Removing tonsils and adenoids in childhood increases the risk of diseases like asthma, influenza and pneumonia, say scientists who have examined the long-term effects of these common paediatric surgeries for the first time.
The researchers suggest renewed evaluation of alternatives to these surgeries that include removal of tonsils (tonsillectomy) to treat chronic tonsillitis or adenoids (adenoidectomy) to treat recurrent middle ear infections.
The adenoids and tonsils are strategically positioned in the nose and throat respectively to act as a first line of defense, helping to recognise airborne pathogens like bacteria and viruses, and begin the immune response to clear them from the body.
Researchers from University of Melbourne in Australia and University of Copenhagen in Denmark analysed a dataset from Denmark of 1,189,061 children born between 1979 and 1999, covering at least the first 10 years and up to 30 years of their life.
Of the almost 1.2 million children, 17,460 had adenoidectomies, 11,830 tonsillectomy and 31,377 had adenotonsillectomies, where both tonsils and adenoids removed. The children were otherwise healthy.
“We calculated disease risks depending on whether adenoids, tonsils or both were removed in the first 9 years of life because this is when these tissues are most active in the developing immune system,” said Sean Byars from University of Melbourne.
The analysis showed that tonsillectomy was associated with an almost tripled relative risk for diseases of the upper respiratory tract.
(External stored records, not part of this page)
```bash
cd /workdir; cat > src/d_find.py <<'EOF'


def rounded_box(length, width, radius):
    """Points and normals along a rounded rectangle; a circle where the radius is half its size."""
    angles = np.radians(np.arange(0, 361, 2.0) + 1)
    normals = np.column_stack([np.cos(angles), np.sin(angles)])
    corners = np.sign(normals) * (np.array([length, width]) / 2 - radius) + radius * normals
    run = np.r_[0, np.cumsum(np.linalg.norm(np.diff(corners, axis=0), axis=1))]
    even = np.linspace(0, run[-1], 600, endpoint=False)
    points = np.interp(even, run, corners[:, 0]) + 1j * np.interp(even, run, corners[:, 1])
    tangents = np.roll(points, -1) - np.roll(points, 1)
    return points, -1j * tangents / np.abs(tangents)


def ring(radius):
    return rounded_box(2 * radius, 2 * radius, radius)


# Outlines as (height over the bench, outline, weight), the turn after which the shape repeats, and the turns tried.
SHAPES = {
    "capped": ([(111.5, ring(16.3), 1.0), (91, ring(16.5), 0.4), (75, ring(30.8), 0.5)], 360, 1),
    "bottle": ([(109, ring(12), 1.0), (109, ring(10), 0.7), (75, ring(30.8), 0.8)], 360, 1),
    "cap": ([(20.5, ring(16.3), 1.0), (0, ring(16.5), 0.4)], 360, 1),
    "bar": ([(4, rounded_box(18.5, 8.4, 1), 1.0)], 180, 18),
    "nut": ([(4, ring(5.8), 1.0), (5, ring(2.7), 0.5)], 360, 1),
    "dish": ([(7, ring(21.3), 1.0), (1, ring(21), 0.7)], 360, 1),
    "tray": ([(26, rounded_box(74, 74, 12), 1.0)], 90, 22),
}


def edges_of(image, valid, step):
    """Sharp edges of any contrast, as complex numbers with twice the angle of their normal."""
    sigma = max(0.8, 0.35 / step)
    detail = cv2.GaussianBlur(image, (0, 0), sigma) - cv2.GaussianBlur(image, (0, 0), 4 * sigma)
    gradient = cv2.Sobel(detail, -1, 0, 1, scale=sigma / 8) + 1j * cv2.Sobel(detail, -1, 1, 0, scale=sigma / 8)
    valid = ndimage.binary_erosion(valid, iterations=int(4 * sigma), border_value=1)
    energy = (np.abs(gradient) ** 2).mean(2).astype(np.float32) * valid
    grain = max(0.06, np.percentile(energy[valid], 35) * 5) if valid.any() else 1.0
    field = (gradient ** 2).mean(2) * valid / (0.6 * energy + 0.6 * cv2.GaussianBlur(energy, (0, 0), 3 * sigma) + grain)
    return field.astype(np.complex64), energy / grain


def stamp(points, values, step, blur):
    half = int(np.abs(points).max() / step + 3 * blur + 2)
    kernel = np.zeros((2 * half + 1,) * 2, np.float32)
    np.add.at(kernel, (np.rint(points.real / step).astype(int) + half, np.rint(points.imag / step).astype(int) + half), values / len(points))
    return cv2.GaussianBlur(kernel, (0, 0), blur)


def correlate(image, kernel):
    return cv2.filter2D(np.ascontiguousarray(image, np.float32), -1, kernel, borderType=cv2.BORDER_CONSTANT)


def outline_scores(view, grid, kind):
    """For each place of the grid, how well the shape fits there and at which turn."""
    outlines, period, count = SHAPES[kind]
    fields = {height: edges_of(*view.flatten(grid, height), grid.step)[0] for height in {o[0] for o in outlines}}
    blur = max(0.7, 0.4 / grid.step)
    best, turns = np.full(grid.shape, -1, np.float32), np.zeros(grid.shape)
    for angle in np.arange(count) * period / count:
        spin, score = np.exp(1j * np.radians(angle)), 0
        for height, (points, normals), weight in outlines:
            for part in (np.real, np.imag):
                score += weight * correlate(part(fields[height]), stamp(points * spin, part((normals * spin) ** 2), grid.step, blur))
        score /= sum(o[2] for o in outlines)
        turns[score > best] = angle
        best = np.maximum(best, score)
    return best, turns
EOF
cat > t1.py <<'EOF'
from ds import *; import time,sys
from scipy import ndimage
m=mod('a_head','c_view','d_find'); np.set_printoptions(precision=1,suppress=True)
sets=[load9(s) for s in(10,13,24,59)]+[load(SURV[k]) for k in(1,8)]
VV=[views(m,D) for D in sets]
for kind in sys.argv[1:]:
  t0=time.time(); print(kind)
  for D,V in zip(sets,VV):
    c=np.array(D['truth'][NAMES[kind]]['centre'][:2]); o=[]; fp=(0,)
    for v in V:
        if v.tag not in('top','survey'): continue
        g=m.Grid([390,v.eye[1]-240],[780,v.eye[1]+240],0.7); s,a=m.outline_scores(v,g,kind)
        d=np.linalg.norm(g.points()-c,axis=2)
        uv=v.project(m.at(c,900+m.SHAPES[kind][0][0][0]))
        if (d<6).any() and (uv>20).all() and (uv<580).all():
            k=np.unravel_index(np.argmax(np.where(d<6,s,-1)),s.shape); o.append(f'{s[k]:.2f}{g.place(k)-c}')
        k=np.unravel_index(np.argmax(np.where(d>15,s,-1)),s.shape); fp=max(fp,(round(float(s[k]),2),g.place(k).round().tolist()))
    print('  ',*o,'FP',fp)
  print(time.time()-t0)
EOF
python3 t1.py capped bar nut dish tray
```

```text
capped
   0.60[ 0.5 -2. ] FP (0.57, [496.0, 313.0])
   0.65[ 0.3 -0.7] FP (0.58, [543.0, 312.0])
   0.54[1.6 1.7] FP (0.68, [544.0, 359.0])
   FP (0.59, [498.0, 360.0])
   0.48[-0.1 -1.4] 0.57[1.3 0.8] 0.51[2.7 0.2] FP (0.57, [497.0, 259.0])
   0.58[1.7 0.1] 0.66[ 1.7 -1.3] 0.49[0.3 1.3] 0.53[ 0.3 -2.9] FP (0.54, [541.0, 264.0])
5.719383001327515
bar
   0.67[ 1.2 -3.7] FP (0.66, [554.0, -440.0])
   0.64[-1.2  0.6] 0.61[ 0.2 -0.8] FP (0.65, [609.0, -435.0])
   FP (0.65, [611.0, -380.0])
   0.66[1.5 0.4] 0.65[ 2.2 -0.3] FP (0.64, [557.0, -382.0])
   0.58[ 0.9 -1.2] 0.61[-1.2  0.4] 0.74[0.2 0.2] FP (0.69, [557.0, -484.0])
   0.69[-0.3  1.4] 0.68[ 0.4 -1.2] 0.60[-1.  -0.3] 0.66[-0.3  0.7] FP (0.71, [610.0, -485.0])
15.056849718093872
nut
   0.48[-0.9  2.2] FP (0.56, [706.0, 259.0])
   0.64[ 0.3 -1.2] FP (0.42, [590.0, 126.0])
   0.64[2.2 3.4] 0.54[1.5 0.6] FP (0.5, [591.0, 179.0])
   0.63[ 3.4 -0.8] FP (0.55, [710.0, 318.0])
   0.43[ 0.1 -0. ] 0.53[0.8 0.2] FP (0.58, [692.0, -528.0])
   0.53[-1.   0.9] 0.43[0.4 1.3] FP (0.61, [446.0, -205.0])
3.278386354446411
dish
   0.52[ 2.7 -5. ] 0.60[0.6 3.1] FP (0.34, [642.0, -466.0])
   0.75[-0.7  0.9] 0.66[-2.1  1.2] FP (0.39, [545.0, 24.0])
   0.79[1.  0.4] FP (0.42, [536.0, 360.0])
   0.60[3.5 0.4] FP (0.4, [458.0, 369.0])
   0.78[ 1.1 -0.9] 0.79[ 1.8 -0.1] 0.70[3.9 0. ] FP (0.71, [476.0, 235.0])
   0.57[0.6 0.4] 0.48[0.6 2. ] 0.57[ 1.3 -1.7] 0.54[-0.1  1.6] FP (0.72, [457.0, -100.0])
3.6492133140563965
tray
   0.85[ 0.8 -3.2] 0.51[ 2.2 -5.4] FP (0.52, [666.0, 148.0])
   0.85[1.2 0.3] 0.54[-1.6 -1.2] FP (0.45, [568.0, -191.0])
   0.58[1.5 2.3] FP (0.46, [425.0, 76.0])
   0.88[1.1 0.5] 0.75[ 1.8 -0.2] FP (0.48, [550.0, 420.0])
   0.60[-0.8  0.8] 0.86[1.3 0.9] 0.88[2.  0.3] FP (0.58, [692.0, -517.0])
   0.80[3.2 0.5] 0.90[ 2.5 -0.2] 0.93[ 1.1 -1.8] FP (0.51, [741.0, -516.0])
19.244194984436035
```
The absolute risk was also almost doubled for upper respiratory diseases but corresponded to a small increase for COPD, as this is a rarer condition in the community generally.
The team delved deeper into the statistics to reveal how many operations needed to be performed for a disease to occur at a greater rate than normal, known as the number needed to treat or NNT.
The study suggests that shorter-term benefits of these surgeries may not continue up to the age of 30 apart from the reduced risk for tonsillitis (for all surgeries) and sleep disorders (for adenoidectomy).
The researchers note that there will always be a need to remove tonsils and adenoids when those conditions are severe.